On an annual basis, the average fast-food worker takes home $20,800, less than half the national average of $43,400. McDonald's appears to pay even worse, at least with its newest hires. In the press release for its national hiring day, the multi-billion-dollar company said it would spend $518 million on the newest round of hires, or $8,354 a head. Hence the Oxford English Dictionary’s definition of "McJob" as "a low-paying job that requires little skill and provides little opportunity for advancement."

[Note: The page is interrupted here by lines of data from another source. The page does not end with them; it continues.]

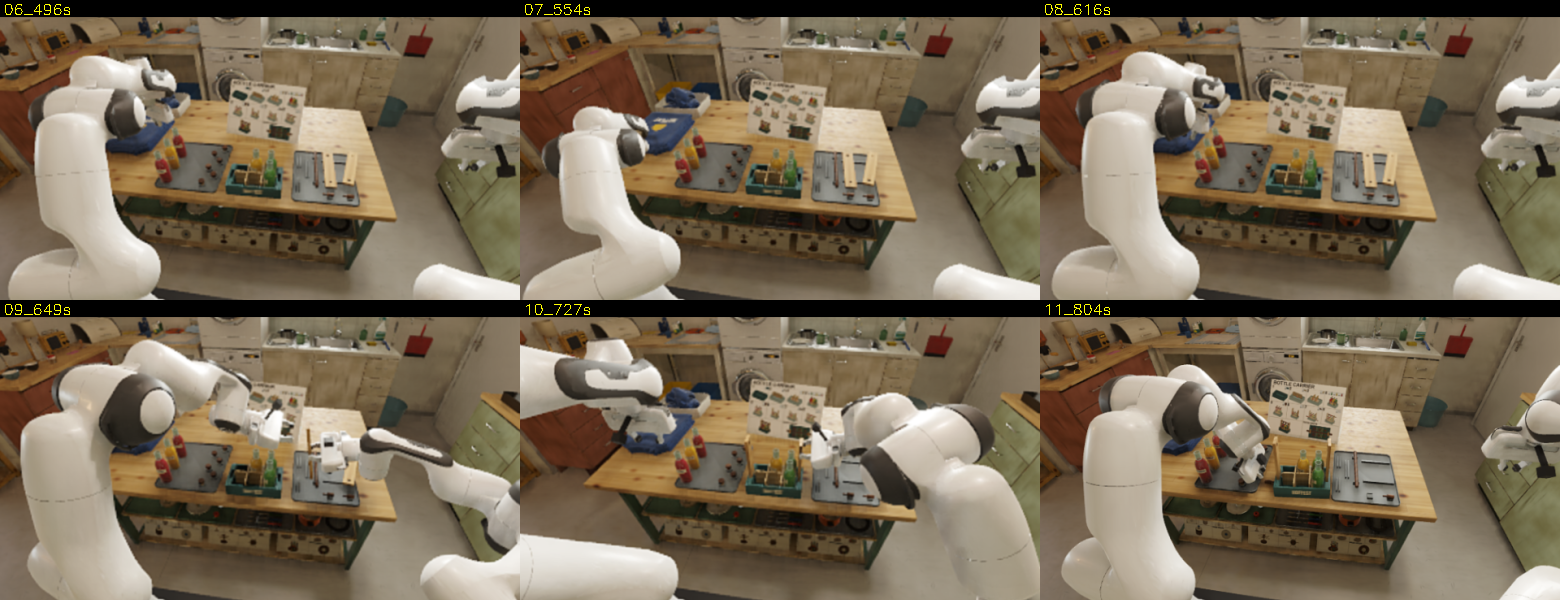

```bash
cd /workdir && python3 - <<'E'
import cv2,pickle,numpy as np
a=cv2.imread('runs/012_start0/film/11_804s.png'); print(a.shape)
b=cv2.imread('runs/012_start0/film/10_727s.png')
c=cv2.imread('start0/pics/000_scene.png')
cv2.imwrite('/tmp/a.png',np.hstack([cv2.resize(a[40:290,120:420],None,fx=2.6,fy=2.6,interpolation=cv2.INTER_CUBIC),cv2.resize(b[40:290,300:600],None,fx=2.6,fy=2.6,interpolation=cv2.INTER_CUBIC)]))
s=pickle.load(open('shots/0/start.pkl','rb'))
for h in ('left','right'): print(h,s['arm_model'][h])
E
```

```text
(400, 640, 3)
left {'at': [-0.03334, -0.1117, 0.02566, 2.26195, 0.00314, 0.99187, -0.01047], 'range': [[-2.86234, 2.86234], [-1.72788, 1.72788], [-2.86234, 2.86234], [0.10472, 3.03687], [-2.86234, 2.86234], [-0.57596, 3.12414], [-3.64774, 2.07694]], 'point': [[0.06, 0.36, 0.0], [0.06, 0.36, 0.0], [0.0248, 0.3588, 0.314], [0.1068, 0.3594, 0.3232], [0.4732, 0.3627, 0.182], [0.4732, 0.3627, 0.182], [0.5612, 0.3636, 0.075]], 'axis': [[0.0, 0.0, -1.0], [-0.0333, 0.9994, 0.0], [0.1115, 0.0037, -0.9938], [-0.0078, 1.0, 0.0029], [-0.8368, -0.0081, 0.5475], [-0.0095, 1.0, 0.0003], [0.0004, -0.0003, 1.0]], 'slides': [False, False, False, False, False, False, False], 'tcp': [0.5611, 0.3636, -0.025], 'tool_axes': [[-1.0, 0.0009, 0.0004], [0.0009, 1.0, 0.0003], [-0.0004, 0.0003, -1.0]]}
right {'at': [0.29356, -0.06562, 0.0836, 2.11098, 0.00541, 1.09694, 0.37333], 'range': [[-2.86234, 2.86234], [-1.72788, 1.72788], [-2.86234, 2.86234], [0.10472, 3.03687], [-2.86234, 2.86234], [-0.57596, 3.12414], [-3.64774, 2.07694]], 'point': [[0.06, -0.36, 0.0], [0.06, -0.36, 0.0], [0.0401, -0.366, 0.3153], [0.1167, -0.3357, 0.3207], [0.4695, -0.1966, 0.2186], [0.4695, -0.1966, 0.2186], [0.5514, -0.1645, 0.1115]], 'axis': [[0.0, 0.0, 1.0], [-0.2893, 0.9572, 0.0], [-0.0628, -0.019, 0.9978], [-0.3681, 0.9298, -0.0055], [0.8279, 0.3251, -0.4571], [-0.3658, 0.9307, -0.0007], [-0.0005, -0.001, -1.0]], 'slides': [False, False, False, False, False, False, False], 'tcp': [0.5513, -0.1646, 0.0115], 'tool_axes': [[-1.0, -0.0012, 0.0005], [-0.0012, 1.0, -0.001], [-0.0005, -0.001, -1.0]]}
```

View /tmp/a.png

Of course, if you read only the headlines, you might think that the jobs picture was improving. The economy added 1.3 million private-sector jobs between February 2010 and January 2011, and the headline unemployment rate edged downward, from 9.8% to 8.8%, between November of last year and March. It inched upward in April, to 9%, but tempering that increase was the news that the economy added 244,000 jobs last month (not including those 62,000 McJobs), beating economists' expectations.

CONTINUED w LINKS...

http://www.alternet.org/economy/150872/mceconomy%3A_is_america%27s_middle_class_doomed_to_low-wage_jobs_and_a_poor_standard_of_living/



Would the chicago School know the answer? If we super-size wages, GNP would go up.